To compare the steroid-induced intraocular pressure (IOP) and other ocular adverse effects of loteprednol etabonate 0.5% and tobramycin 0.3% ophthalmic suspension with those of dexamethasone 0.1% and tobramycin 0.3% ophthalmic suspension.
Three hundred six healthy volunteers received either loteprednol etabonate/tobramycin (n = 156) or dexamethasone/tobramycin (n = 150) at 4-hour intervals 4 times a day in both eyes for 28 days in this randomized, double-masked, multicenter, parallel-group trial. IOP, visual acuity (VA), and ocular health were assessed at all study visits (days 1, 3, 8, 15, 22, and 29), whereas undilated direct ophthalmoscopy was completed at the baseline and final visits. Adverse events (AEs) were assessed at all follow-up visits.
The number of subjects experiencing IOP increases of ≥10 mm Hg from baseline at any study visit for the loteprednol etabonate/tobramycin group (3 subjects, 1.95%) was significantly lower than that for the dexamethasone/tobramycin group (11 subjects, 7.48%; P = 0.0280), as were mean changes from baseline IOP (P < 0.05 at all visits). The lowest VA recorded for any subject at any visit was 20/40 and reductions of ≥2 lines at any visit were observed in 14 (4.55%) eyes for loteprednol etabonate/tobramycin and in 23 (7.82%) eyes for dexamethasone/tobramycin (P = 0.1257). Both treatments were well tolerated.
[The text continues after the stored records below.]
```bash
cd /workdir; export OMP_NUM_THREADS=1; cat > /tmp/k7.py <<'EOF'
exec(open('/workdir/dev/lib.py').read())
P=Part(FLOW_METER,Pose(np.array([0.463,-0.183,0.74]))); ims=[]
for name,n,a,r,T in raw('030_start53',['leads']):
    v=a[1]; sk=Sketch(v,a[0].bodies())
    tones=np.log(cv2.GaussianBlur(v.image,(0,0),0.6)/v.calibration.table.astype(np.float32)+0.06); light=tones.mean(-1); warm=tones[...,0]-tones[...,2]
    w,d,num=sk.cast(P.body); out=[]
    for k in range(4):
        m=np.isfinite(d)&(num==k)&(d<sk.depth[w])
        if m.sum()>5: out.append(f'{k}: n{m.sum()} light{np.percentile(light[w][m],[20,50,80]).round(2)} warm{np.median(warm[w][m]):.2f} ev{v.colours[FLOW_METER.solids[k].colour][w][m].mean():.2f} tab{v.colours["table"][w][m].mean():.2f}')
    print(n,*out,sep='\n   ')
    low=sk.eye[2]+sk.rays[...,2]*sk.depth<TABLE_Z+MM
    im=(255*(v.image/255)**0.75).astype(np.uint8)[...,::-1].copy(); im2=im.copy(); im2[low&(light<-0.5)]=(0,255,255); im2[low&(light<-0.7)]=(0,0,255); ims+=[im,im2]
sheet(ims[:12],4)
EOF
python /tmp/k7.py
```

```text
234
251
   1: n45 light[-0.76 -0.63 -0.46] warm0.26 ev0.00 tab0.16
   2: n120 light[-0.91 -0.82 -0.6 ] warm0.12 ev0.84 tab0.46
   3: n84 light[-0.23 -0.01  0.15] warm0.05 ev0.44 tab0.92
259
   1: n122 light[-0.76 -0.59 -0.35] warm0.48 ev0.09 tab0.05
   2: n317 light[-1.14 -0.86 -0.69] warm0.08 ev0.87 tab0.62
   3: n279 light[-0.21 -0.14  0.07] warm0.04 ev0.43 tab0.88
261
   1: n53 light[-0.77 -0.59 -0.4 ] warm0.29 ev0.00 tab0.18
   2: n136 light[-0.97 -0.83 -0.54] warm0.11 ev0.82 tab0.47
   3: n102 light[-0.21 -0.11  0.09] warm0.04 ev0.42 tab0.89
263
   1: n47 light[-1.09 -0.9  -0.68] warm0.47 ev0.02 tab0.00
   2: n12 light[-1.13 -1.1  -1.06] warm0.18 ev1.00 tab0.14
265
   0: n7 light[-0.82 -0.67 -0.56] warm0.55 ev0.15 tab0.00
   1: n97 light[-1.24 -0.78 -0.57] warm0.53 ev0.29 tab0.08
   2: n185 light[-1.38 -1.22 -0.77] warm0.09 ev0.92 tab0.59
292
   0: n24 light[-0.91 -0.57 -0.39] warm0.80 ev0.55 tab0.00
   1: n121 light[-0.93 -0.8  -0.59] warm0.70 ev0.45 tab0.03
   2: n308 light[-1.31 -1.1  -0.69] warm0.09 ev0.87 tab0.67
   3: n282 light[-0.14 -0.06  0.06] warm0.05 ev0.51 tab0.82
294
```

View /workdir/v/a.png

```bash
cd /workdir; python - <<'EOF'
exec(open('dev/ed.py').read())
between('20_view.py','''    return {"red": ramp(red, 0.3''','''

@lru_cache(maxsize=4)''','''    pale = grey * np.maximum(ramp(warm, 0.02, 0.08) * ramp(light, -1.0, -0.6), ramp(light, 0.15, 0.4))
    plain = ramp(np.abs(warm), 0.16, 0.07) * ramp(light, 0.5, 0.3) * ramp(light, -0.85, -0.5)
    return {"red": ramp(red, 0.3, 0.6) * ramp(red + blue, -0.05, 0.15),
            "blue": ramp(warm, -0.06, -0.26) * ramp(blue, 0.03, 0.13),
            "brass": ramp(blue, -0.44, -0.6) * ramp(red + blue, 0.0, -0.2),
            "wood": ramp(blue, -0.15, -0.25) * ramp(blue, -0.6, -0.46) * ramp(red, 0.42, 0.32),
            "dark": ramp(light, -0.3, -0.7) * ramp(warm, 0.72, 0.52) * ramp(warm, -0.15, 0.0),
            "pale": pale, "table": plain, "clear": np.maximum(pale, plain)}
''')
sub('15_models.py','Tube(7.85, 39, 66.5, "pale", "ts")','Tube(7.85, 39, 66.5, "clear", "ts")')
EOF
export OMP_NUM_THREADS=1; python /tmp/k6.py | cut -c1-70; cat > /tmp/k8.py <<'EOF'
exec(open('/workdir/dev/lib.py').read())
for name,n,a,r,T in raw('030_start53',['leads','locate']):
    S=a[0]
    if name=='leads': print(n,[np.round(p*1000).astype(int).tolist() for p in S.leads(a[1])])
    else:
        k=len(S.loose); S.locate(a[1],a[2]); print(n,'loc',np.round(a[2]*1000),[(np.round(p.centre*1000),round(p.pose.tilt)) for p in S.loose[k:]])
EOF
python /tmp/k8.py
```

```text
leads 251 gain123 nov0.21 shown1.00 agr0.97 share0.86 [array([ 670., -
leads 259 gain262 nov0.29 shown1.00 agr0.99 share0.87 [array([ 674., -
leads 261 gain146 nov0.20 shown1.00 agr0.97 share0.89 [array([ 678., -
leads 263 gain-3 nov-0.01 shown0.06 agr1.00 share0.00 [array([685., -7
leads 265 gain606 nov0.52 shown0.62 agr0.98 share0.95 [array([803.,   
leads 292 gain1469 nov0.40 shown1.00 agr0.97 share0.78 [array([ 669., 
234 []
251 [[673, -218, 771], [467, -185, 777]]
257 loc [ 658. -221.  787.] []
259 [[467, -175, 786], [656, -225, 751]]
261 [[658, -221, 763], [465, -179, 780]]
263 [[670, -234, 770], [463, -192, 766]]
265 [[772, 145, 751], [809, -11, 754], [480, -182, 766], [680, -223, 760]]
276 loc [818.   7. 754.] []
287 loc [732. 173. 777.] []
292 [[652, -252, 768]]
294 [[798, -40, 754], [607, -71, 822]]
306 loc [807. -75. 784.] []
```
Loteprednol/tobramycin was significantly less likely to produce elevations in IOP than was dexamethasone/tobramycin in healthy subjects treated for 28 days. Both loteprednol etabonate/tobramycin and dexamethasone/tobramycin were well tolerated with low risks for systemic AEs and ocular AEs other than elevation in IOP for dexamethasone/tobramycin.